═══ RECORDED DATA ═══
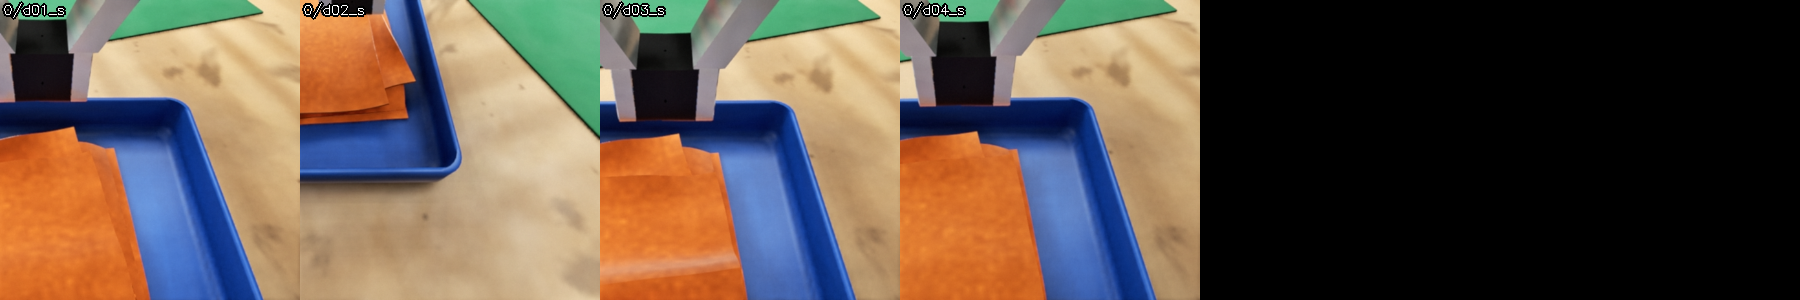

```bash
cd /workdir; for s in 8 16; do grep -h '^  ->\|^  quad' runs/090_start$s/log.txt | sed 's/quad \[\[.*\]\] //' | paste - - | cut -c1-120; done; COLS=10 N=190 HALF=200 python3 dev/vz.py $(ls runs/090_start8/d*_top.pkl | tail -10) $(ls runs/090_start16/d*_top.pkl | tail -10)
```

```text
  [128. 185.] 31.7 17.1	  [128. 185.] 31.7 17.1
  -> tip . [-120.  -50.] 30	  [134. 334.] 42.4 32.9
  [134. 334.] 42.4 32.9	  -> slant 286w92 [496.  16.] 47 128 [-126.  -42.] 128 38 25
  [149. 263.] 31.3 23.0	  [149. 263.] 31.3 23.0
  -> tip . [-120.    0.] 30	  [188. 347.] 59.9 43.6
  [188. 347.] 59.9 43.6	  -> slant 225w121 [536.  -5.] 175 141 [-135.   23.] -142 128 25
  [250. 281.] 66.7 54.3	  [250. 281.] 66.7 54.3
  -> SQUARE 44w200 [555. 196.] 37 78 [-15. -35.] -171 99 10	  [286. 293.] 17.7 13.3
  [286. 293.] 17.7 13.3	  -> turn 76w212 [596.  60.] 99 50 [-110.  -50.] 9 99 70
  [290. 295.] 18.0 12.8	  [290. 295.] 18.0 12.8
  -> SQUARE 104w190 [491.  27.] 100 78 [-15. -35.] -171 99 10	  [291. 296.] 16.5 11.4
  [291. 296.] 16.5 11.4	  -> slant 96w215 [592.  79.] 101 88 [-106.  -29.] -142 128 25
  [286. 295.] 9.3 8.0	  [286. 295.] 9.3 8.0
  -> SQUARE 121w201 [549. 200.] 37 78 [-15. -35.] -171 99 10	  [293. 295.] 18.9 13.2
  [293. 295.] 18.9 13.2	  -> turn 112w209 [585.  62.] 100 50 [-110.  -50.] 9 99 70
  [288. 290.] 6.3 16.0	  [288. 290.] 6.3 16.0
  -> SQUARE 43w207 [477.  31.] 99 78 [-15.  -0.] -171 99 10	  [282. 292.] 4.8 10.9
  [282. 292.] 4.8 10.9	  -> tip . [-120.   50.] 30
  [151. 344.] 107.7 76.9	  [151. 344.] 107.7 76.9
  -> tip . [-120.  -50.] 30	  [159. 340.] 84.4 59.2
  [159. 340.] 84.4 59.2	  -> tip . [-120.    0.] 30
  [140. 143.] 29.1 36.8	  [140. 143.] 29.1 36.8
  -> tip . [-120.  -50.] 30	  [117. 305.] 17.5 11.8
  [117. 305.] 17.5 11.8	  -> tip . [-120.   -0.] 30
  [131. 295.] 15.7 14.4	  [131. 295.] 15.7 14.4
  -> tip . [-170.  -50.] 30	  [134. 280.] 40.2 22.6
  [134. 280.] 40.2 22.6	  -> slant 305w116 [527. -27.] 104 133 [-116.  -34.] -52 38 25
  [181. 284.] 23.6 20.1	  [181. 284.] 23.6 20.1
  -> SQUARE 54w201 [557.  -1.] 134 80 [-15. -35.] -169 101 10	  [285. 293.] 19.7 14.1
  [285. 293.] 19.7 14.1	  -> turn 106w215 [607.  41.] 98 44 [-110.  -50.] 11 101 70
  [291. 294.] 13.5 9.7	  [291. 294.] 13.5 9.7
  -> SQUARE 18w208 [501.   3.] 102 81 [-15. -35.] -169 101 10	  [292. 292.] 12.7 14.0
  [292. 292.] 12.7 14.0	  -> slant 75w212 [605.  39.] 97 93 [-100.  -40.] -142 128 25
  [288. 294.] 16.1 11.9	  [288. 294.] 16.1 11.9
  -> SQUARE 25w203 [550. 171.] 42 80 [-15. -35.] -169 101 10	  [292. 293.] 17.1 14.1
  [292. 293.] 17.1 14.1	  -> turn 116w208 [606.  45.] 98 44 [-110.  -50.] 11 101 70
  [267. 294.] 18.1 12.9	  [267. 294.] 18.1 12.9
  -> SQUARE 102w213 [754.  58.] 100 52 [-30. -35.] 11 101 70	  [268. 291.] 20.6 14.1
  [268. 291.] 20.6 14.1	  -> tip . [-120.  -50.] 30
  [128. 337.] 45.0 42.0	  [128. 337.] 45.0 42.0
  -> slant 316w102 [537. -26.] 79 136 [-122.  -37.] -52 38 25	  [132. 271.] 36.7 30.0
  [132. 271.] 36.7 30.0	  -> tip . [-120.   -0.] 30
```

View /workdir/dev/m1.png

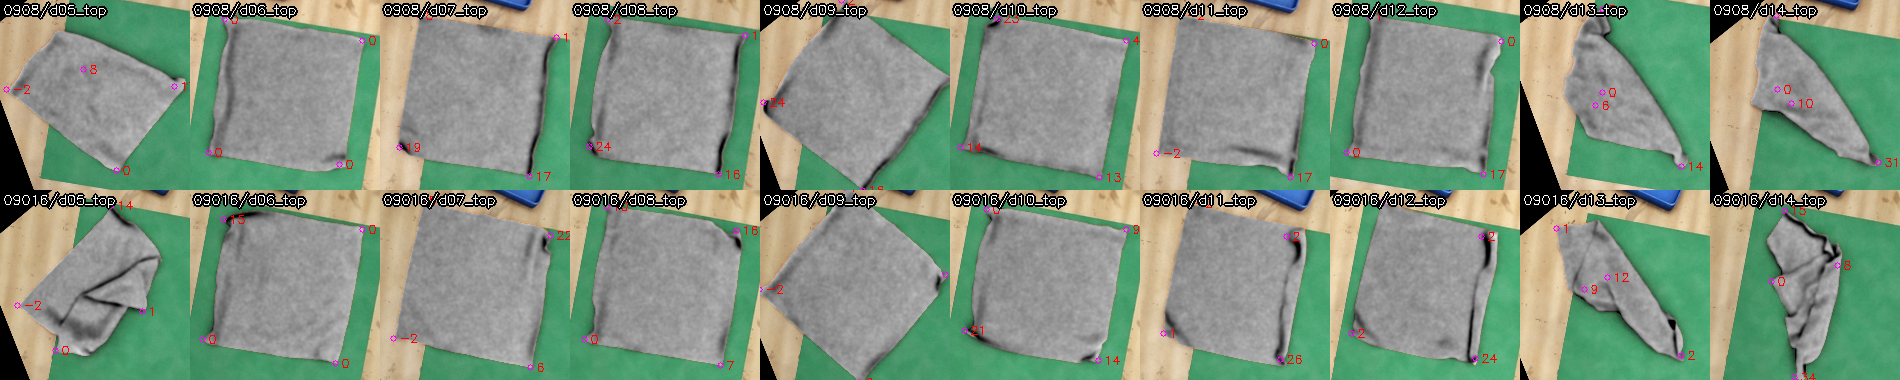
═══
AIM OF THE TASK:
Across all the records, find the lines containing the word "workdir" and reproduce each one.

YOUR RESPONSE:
cd /workdir; for s in 8 16; do grep -h '^  ->\|^  quad' runs/090_start$s/log.txt | sed 's/quad \[\[.*\]\] //' | paste - - | cut -c1-120; done; COLS=10 N=190 HALF=200 python3 dev/vz.py $(ls runs/090_start8/d*_top.pkl | tail -10) $(ls runs/090_start16/d*_top.pkl | tail -10)
View /workdir/dev/m1.png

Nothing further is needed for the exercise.